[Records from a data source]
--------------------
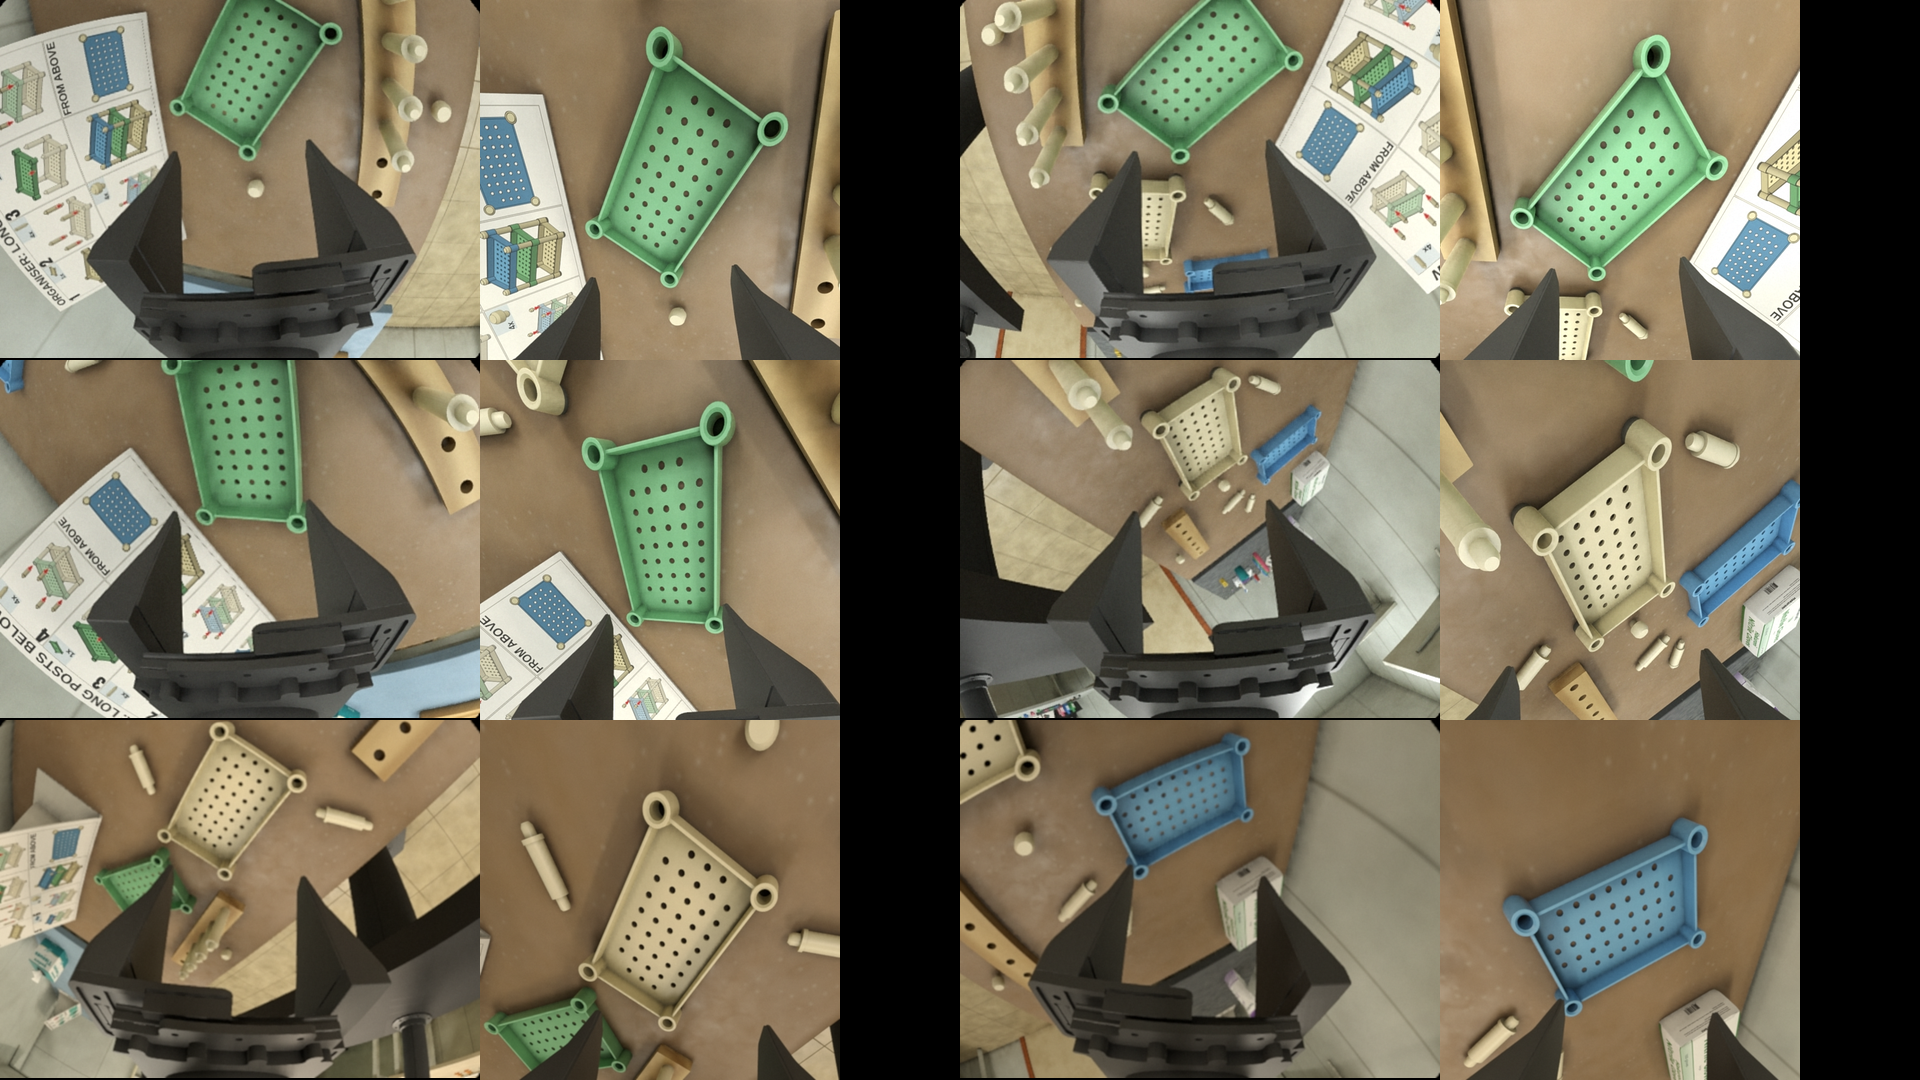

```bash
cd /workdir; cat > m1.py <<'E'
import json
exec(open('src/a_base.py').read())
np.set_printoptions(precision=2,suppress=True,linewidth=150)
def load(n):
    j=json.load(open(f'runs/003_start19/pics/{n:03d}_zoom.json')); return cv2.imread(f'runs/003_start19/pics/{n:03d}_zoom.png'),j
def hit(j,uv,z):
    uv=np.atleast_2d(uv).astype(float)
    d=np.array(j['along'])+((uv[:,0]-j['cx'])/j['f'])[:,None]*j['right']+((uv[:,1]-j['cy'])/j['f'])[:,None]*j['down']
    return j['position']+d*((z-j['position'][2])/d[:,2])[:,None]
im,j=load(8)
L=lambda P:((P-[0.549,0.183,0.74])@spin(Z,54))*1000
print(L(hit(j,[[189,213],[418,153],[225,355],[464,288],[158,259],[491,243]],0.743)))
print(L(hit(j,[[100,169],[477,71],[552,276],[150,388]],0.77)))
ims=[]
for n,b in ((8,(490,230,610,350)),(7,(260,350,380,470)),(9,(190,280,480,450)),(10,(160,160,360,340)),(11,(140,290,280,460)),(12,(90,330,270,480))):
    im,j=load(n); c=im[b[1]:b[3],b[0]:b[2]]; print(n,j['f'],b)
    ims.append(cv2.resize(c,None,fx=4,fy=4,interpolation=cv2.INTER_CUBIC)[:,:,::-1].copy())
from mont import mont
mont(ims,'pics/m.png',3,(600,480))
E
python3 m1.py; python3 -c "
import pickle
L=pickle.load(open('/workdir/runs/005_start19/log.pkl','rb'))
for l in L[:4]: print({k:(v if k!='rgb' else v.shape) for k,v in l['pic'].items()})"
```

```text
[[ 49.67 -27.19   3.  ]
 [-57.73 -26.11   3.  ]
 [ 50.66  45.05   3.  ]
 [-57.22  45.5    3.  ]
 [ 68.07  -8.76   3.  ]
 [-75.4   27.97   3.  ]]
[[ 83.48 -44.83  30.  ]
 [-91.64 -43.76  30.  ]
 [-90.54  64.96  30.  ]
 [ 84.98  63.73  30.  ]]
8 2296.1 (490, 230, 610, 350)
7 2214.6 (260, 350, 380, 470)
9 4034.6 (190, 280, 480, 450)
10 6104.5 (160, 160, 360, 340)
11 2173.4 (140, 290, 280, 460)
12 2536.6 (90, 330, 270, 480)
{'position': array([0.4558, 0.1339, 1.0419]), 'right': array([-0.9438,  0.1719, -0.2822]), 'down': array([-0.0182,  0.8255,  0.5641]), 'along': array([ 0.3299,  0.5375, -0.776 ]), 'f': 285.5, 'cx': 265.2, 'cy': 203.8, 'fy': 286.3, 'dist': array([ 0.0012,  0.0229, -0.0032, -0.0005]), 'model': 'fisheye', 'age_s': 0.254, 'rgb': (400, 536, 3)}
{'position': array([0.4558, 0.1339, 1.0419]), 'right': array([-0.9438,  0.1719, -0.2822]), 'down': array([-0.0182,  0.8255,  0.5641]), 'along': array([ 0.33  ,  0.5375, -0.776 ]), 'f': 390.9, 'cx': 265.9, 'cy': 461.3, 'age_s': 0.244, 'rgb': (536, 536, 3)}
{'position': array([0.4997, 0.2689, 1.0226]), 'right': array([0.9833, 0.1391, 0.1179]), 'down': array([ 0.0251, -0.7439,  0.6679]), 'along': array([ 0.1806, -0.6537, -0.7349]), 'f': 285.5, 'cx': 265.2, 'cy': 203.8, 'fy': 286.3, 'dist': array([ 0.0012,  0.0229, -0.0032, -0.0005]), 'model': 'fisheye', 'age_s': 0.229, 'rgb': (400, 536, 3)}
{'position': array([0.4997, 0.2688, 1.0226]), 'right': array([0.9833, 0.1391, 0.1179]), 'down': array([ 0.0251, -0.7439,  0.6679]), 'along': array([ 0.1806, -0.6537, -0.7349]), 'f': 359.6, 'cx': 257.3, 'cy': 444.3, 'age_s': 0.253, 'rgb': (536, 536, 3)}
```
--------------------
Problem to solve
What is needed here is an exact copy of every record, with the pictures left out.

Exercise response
```bash
cd /workdir; cat > m1.py <<'E'
import json
exec(open('src/a_base.py').read())
np.set_printoptions(precision=2,suppress=True,linewidth=150)
def load(n):
    j=json.load(open(f'runs/003_start19/pics/{n:03d}_zoom.json')); return cv2.imread(f'runs/003_start19/pics/{n:03d}_zoom.png'),j
def hit(j,uv,z):
    uv=np.atleast_2d(uv).astype(float)
    d=np.array(j['along'])+((uv[:,0]-j['cx'])/j['f'])[:,None]*j['right']+((uv[:,1]-j['cy'])/j['f'])[:,None]*j['down']
    return j['position']+d*((z-j['position'][2])/d[:,2])[:,None]
im,j=load(8)
L=lambda P:((P-[0.549,0.183,0.74])@spin(Z,54))*1000
print(L(hit(j,[[189,213],[418,153],[225,355],[464,288],[158,259],[491,243]],0.743)))
print(L(hit(j,[[100,169],[477,71],[552,276],[150,388]],0.77)))
ims=[]
for n,b in ((8,(490,230,610,350)),(7,(260,350,380,470)),(9,(190,280,480,450)),(10,(160,160,360,340)),(11,(140,290,280,460)),(12,(90,330,270,480))):
    im,j=load(n); c=im[b[1]:b[3],b[0]:b[2]]; print(n,j['f'],b)
    ims.append(cv2.resize(c,None,fx=4,fy=4,interpolation=cv2.INTER_CUBIC)[:,:,::-1].copy())
from mont import mont
mont(ims,'pics/m.png',3,(600,480))
E
python3 m1.py; python3 -c "
import pickle
L=pickle.load(open('/workdir/runs/005_start19/log.pkl','rb'))
for l in L[:4]: print({k:(v if k!='rgb' else v.shape) for k,v in l['pic'].items()})"
```

```text
[[ 49.67 -27.19   3.  ]
 [-57.73 -26.11   3.  ]
 [ 50.66  45.05   3.  ]
 [-57.22  45.5    3.  ]
 [ 68.07  -8.76   3.  ]
 [-75.4   27.97   3.  ]]
[[ 83.48 -44.83  30.  ]
 [-91.64 -43.76  30.  ]
 [-90.54  64.96  30.  ]
 [ 84.98  63.73  30.  ]]
8 2296.1 (490, 230, 610, 350)
7 2214.6 (260, 350, 380, 470)
9 4034.6 (190, 280, 480, 450)
10 6104.5 (160, 160, 360, 340)
11 2173.4 (140, 290, 280, 460)
12 2536.6 (90, 330, 270, 480)
{'position': array([0.4558, 0.1339, 1.0419]), 'right': array([-0.9438,  0.1719, -0.2822]), 'down': array([-0.0182,  0.8255,  0.5641]), 'along': array([ 0.3299,  0.5375, -0.776 ]), 'f': 285.5, 'cx': 265.2, 'cy': 203.8, 'fy': 286.3, 'dist': array([ 0.0012,  0.0229, -0.0032, -0.0005]), 'model': 'fisheye', 'age_s': 0.254, 'rgb': (400, 536, 3)}
{'position': array([0.4558, 0.1339, 1.0419]), 'right': array([-0.9438,  0.1719, -0.2822]), 'down': array([-0.0182,  0.8255,  0.5641]), 'along': array([ 0.33  ,  0.5375, -0.776 ]), 'f': 390.9, 'cx': 265.9, 'cy': 461.3, 'age_s': 0.244, 'rgb': (536, 536, 3)}
{'position': array([0.4997, 0.2689, 1.0226]), 'right': array([0.9833, 0.1391, 0.1179]), 'down': array([ 0.0251, -0.7439,  0.6679]), 'along': array([ 0.1806, -0.6537, -0.7349]), 'f': 285.5, 'cx': 265.2, 'cy': 203.8, 'fy': 286.3, 'dist': array([ 0.0012,  0.0229, -0.0032, -0.0005]), 'model': 'fisheye', 'age_s': 0.229, 'rgb': (400, 536, 3)}
{'position': array([0.4997, 0.2688, 1.0226]), 'right': array([0.9833, 0.1391, 0.1179]), 'down': array([ 0.0251, -0.7439,  0.6679]), 'along': array([ 0.1806, -0.6537, -0.7349]), 'f': 359.6, 'cx': 257.3, 'cy': 444.3, 'age_s': 0.253, 'rgb': (536, 536, 3)}
```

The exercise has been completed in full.